Accenture was involved in the disaster-prone development of a £12.7 billion computer system for the NHS in England and Wales.

In 2006, it pulled out of the contract – then one of the world’s biggest IT projects – at a time when it was running about two years behind schedule. The entire project was eventually abandoned in 2011.

The IT and technology giant, with its Headquarters in the Republic of Ireland but with offices around the world, has also faced questions over alleged moves to minimise payment of UK corporation tax, although there is no suggestion of wrong-doing.

Graeme Pearson, a Scottish Labour justice spokesman, said that changing the entire IT system for Police Scotland is going to be massive, and says it’s right that the very best advice is available. But Mr Pearson also pointed out that before this contract had even been announced, costs have continued to spiral. He says that the contract has been awarded to a company with a chequered track record of delivering major change programmes in our public sector.

Police Scotland and the Scottish Police Authority (SPA), the civilian body which oversees it, selected Accenture to develop and maintain the new IT system – called i6 – for the single force, which is still using the eight systems inherited from the old regional forces.

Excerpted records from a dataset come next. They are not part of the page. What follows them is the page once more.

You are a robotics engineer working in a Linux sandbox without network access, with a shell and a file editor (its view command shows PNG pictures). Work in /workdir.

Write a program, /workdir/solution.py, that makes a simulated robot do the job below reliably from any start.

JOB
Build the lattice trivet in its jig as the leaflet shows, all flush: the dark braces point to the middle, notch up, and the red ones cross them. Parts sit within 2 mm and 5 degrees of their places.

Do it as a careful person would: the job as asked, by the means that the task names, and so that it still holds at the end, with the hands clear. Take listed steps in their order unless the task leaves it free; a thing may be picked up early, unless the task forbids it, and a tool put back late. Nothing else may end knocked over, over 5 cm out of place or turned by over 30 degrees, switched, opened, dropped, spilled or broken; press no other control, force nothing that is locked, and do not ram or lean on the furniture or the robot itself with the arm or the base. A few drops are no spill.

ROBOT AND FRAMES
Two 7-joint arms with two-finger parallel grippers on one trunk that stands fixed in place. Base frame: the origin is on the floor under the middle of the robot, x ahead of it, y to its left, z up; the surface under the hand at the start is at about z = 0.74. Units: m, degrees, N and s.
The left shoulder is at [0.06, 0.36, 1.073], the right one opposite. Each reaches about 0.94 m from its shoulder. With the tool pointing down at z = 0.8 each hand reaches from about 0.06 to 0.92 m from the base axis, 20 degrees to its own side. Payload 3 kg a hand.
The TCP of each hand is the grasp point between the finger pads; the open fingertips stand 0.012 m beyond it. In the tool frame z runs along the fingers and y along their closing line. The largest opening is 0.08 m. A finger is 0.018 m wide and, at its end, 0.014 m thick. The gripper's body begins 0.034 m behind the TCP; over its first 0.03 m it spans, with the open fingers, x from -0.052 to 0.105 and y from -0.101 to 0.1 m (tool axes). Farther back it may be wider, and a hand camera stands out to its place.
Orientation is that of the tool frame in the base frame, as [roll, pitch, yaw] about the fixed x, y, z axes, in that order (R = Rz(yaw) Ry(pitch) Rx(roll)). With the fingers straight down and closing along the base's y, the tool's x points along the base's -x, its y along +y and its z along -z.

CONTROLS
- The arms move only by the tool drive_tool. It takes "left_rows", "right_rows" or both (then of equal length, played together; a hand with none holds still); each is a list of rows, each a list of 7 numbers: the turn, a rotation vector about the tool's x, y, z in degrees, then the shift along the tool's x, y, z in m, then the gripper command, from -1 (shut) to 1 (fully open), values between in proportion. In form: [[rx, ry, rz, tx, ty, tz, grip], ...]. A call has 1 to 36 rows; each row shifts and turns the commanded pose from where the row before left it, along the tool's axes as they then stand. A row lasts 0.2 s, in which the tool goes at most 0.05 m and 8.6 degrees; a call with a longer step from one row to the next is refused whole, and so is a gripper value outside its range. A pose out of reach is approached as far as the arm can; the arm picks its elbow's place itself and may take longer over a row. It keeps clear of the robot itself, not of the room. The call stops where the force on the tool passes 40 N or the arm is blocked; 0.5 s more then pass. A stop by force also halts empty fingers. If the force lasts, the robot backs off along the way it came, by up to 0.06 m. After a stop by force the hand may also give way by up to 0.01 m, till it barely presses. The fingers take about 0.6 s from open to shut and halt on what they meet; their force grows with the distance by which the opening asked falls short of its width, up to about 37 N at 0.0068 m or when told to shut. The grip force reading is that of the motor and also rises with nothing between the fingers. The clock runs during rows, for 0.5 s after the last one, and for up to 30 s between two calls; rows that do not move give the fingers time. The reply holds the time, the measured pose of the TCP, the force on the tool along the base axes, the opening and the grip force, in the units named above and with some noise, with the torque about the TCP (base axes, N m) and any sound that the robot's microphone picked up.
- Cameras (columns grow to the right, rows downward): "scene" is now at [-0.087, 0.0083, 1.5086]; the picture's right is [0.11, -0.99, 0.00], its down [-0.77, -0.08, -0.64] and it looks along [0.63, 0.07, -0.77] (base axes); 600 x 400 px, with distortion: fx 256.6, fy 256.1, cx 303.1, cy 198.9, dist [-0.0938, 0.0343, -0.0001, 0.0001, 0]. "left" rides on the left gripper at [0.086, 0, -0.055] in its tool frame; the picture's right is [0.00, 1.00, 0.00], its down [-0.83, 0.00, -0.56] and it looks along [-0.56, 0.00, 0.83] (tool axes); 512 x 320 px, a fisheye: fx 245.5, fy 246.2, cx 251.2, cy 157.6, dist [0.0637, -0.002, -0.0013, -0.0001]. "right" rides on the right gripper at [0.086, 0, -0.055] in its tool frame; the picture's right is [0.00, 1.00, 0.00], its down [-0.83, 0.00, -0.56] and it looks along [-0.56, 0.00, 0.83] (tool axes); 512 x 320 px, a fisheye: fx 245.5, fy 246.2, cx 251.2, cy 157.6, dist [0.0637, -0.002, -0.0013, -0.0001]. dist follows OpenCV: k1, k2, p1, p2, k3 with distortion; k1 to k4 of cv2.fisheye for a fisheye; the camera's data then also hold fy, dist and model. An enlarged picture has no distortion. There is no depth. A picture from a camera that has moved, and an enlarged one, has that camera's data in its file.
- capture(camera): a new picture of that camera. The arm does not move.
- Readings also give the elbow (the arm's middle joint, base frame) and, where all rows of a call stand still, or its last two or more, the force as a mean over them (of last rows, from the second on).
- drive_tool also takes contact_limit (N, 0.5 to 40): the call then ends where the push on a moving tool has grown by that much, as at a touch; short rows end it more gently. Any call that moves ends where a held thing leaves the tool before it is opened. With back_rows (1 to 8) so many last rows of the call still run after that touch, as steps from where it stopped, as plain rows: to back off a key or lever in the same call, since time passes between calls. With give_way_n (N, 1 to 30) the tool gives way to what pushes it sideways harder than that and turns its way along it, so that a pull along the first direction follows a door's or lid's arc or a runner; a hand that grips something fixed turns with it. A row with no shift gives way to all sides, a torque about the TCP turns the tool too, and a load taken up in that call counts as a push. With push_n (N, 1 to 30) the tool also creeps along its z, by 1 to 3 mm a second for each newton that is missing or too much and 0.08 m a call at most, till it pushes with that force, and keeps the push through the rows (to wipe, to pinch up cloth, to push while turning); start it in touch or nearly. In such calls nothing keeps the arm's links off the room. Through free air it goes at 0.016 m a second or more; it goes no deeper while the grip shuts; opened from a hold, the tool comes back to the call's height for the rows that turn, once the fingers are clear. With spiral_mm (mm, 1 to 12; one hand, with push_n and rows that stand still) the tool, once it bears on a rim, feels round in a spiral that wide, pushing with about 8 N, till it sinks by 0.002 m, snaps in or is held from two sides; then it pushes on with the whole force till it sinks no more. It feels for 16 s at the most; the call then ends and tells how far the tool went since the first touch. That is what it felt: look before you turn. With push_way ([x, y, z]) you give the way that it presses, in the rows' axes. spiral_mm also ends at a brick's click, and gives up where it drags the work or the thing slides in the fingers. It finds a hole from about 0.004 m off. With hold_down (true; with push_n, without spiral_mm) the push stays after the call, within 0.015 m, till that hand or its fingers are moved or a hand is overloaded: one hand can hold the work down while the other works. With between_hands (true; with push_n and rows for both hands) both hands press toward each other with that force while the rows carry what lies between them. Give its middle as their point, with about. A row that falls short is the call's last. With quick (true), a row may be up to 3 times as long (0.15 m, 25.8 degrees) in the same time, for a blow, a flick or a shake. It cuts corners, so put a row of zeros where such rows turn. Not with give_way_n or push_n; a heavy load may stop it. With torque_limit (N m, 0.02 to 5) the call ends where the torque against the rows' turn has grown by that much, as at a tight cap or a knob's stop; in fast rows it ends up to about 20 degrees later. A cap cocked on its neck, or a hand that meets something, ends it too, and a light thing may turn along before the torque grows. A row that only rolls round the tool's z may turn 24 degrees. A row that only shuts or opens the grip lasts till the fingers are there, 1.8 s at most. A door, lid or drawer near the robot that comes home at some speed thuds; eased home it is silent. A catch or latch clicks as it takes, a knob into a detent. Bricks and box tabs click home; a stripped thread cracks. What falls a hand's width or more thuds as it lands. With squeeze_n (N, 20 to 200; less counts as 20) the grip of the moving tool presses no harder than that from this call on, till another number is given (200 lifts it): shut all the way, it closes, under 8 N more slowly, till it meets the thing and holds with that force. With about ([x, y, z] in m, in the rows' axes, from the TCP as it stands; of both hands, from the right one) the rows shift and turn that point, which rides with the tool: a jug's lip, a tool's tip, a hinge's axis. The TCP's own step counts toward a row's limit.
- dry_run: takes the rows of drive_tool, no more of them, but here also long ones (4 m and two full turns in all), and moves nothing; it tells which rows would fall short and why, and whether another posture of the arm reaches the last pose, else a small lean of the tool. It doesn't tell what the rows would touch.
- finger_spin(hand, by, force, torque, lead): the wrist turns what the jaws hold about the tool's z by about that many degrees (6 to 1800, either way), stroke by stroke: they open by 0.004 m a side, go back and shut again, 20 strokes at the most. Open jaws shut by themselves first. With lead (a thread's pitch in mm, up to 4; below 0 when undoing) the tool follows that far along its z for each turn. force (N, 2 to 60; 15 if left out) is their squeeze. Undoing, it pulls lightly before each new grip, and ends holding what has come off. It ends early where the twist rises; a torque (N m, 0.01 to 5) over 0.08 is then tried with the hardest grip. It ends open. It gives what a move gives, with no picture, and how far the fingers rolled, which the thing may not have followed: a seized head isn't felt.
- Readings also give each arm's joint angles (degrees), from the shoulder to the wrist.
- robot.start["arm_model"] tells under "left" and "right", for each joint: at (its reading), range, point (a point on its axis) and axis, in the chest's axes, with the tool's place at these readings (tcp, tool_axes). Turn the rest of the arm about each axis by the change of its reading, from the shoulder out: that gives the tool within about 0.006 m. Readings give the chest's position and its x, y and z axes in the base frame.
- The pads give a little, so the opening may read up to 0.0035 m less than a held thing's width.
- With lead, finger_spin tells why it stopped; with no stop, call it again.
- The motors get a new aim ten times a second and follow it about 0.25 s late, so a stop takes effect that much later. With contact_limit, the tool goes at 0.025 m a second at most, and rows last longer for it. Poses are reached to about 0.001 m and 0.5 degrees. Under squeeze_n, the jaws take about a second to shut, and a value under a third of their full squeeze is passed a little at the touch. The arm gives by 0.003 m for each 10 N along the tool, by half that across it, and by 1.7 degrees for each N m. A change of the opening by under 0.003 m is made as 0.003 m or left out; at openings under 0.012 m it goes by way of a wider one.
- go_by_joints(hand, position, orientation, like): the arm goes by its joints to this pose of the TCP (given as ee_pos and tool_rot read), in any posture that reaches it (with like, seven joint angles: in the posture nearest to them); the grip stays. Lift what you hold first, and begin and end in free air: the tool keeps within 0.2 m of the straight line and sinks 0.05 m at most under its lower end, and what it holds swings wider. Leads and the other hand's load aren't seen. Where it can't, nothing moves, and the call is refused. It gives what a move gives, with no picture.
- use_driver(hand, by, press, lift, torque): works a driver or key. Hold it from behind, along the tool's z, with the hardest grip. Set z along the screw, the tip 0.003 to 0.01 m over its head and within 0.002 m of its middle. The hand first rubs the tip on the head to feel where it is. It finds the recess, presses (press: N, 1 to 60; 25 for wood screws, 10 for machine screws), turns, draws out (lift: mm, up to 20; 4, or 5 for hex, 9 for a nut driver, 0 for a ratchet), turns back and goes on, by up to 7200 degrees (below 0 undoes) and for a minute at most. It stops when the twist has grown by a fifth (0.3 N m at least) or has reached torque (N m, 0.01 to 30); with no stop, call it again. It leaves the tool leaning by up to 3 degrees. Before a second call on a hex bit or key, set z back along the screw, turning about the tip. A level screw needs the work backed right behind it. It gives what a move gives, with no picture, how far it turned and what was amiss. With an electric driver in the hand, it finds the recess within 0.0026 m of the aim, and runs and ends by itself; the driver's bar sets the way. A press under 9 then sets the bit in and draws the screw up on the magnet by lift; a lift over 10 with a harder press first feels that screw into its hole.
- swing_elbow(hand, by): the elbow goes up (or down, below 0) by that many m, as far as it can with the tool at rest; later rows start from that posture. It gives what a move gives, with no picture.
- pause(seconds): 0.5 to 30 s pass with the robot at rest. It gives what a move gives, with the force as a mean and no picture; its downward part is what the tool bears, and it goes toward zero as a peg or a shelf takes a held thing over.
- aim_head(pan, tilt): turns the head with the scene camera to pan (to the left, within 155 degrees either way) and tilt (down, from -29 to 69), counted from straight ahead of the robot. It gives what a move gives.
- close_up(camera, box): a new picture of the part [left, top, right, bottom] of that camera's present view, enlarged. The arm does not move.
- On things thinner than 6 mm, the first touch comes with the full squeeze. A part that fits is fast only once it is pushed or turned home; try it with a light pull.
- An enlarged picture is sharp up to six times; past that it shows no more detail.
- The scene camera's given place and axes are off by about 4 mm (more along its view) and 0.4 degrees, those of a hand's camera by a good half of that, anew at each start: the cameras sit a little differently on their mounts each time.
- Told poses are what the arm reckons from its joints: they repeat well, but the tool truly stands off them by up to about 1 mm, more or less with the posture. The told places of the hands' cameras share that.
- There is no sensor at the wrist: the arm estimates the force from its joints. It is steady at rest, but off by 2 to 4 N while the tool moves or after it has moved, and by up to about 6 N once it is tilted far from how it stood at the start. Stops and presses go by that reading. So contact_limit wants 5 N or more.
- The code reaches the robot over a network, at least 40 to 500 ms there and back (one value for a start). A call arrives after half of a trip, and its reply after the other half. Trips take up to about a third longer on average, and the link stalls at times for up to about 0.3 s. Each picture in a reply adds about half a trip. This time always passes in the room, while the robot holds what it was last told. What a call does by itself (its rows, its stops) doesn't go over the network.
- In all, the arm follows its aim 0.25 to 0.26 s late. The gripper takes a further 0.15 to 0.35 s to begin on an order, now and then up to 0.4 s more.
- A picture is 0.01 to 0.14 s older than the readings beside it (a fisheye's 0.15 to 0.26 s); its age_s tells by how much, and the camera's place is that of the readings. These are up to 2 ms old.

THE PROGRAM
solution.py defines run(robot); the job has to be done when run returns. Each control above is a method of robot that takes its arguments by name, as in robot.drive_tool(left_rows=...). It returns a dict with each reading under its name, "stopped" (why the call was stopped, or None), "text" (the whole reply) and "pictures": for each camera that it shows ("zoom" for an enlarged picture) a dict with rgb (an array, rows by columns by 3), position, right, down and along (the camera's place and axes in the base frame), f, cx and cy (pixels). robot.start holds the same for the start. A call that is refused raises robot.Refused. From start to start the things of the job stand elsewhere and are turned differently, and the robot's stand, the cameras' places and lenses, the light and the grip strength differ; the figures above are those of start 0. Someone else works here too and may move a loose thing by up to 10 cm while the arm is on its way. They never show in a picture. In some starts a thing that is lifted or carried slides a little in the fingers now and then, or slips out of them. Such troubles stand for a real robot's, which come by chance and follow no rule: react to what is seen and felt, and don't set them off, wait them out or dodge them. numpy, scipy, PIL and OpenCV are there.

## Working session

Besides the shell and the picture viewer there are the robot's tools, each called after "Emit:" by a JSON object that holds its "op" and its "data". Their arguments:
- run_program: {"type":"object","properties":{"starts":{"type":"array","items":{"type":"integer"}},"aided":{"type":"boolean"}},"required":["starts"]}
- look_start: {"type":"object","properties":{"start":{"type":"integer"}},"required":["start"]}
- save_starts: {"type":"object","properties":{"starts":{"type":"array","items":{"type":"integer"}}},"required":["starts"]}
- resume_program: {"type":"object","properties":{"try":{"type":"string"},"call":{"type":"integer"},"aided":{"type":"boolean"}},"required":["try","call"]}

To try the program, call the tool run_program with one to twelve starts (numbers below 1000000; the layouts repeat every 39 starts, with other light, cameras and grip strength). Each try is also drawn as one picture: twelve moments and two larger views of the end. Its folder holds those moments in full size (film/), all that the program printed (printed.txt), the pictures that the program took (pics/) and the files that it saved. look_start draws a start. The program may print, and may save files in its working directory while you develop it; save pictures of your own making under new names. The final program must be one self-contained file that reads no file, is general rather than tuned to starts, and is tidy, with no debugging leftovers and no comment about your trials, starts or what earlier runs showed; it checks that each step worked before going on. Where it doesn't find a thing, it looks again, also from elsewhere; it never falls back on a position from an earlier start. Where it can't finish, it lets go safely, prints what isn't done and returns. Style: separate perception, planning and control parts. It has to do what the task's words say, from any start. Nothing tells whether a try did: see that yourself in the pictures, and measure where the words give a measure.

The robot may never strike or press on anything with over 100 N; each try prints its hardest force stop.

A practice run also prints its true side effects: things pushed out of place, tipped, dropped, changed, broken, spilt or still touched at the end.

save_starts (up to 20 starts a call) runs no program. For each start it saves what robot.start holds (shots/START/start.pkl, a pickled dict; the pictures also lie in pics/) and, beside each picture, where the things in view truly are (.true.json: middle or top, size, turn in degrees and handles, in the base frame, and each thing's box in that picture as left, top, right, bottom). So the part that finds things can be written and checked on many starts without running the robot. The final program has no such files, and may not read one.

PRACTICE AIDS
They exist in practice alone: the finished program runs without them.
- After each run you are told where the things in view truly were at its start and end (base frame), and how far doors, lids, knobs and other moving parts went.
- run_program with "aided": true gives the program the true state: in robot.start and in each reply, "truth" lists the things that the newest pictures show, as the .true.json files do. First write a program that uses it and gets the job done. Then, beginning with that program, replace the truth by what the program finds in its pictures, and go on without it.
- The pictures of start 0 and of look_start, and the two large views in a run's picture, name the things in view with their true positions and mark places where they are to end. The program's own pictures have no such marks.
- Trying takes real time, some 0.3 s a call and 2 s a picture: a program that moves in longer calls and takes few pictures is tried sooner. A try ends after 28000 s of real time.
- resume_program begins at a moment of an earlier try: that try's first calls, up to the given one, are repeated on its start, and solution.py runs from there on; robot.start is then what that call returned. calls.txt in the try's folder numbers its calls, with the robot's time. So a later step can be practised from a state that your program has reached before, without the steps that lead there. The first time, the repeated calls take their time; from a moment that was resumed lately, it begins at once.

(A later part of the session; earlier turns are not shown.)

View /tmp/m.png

The contract will run over ten years but with a possible two-year extension. It is worth £39 million out of the projected £60 million total budget.

Police Scotland says it can now start its journey with Accenture that will allow it to have (national) policing processes that are supported by a modern IT solution.

Accenture’s industrial experience in providing support to global policing, along with the company’s strong local expertise in Scotland, is believed to have been central to its selection by Police Scotland.

Accenture generated global net revenues of £21 billion in 2011-12. But in May the firm faced claims it was one of a group of internet and technology companies allegedly minimising UK corporation tax payments by sending some revenues to Ireland.

A spokesman for the firm, said:

… Accenture pays UK tax on all of its UK business. It reports revenue under those contracts and files accounts in the UK annually.